Nucleation and spinodal adsorption

The adsorption kinetics is classified into three distinct processes, as shown in Fig. 2. When the chemical potential μ is in the metastable region (I in Fig. 1c), nucleation-growth is observed: Adsorption domains at surfaces nucleate stochastically due to thermal fluctuations, and then the domains grow diffusively. Because the corner region can relax mechanical stress more easily than the surface region, corner nucleation occurs more frequently than surface nucleation. Thus, only the corner nucleation occurs when the chemical potential is far below the spinodal point, as shown in Fig. 2a, whereas surface nucleation also occurs when approaching the spinodal point, as shown in Fig. 2b (Supplementary Movies 1 and 2). Before nucleation occurs, the adsorption fraction nads(t) grows as nads(t) ~ tγ with γ < 1/2, because the nucleation is a stochastic event (see Methods for the definition of nads(t)). After the corner nucleation occurs, γ exhibits a crossover to 1 due to the domain growth in both the x and y directions with t1/2, as described in the next section (Supplementary Fig. 2).
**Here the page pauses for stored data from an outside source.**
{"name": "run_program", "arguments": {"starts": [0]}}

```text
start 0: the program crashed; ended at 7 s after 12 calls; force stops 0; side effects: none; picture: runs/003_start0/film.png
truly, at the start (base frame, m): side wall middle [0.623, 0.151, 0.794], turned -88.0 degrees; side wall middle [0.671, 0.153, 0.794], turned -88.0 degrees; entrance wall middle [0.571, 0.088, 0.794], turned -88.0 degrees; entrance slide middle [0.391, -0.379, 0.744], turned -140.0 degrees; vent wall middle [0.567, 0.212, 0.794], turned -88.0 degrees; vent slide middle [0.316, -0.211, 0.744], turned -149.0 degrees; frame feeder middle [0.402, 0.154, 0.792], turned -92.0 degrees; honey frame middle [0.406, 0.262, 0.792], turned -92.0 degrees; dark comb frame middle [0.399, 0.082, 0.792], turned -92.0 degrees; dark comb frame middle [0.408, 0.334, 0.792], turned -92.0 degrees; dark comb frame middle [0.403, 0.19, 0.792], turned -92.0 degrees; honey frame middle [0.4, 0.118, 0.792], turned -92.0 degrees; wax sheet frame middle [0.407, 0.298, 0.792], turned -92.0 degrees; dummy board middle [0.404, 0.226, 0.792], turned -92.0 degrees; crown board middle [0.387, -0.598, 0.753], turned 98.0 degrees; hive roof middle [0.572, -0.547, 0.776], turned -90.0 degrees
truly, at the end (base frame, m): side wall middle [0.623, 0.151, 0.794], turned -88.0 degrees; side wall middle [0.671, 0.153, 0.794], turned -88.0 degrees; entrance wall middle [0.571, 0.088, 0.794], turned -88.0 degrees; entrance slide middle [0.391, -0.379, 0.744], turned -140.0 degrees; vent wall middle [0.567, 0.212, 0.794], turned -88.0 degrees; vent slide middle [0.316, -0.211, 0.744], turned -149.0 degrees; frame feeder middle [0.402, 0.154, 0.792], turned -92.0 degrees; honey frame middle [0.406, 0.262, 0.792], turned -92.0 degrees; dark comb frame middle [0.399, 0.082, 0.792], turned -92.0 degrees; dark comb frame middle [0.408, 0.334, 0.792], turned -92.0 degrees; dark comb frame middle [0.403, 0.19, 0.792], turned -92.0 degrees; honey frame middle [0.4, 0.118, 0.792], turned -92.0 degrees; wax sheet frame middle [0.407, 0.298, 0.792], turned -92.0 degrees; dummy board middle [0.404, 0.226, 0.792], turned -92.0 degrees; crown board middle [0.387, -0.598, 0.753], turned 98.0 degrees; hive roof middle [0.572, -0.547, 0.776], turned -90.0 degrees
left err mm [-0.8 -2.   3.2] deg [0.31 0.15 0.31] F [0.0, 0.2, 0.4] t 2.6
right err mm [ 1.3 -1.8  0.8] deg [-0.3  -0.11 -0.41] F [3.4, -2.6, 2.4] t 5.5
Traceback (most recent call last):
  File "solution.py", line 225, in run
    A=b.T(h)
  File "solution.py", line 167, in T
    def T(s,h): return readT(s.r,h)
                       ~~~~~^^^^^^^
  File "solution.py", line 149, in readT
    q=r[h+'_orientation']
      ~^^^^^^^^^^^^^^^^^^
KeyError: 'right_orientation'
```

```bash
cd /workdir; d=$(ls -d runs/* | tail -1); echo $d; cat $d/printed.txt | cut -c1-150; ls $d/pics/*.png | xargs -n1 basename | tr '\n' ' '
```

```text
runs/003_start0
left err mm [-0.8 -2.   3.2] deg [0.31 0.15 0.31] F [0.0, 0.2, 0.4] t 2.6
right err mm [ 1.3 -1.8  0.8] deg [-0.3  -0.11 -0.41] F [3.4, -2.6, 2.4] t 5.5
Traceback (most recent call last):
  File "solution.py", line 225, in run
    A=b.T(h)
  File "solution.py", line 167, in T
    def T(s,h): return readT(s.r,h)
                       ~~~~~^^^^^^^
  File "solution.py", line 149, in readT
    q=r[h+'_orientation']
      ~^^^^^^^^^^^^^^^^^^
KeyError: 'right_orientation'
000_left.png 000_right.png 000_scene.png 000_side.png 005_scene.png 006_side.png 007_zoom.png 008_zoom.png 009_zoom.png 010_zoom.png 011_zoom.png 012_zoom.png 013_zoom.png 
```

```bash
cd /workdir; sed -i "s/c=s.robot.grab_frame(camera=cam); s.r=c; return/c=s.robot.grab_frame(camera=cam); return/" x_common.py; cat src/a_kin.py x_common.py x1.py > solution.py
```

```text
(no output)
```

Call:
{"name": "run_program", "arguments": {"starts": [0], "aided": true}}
Fig. 2: Nucleation and spinodal growth of molecular adsorption.
figure 2

a Snapshots at t = 16,000, 64,000, 128,000, 256,000 for (Tμ) = (0.1, 0.9). When the desorbed state is metastable, domain nucleation of adsorbates occurs at the corners, while adsorbed domains do not grow at the surface (Supplementary Movie 1). The red arrows point to nucleations at the corners and to a transient adsorption domain in the surface region. b Snapshots at t = 8000, 32,000, 64,000, 128,000 for (Tμ) = (0.1, 0.95). When the chemical potential approaches the spinodal point, surface nucleation also occurs (Supplementary Movie 2), as indicated by red arrows. c Snapshots at t = 4000, 8000, 32,000, 64,000 for (Tμ) = (0.1, 1.2). When the desorbed state is unstable, molecular adsorption exhibits a spinodal-type growth (Supplementary Movie 3). Adsorbed domains grow with a characteristic wavenumber. Because unadsorbed regions between adsorbed domains are softer, creases appear in the unadsorbed regions to reduce elastic energy, as indicated by red arrows. The parameters for all panels are: Lx = 192, K = 3.0, λ = 1.4.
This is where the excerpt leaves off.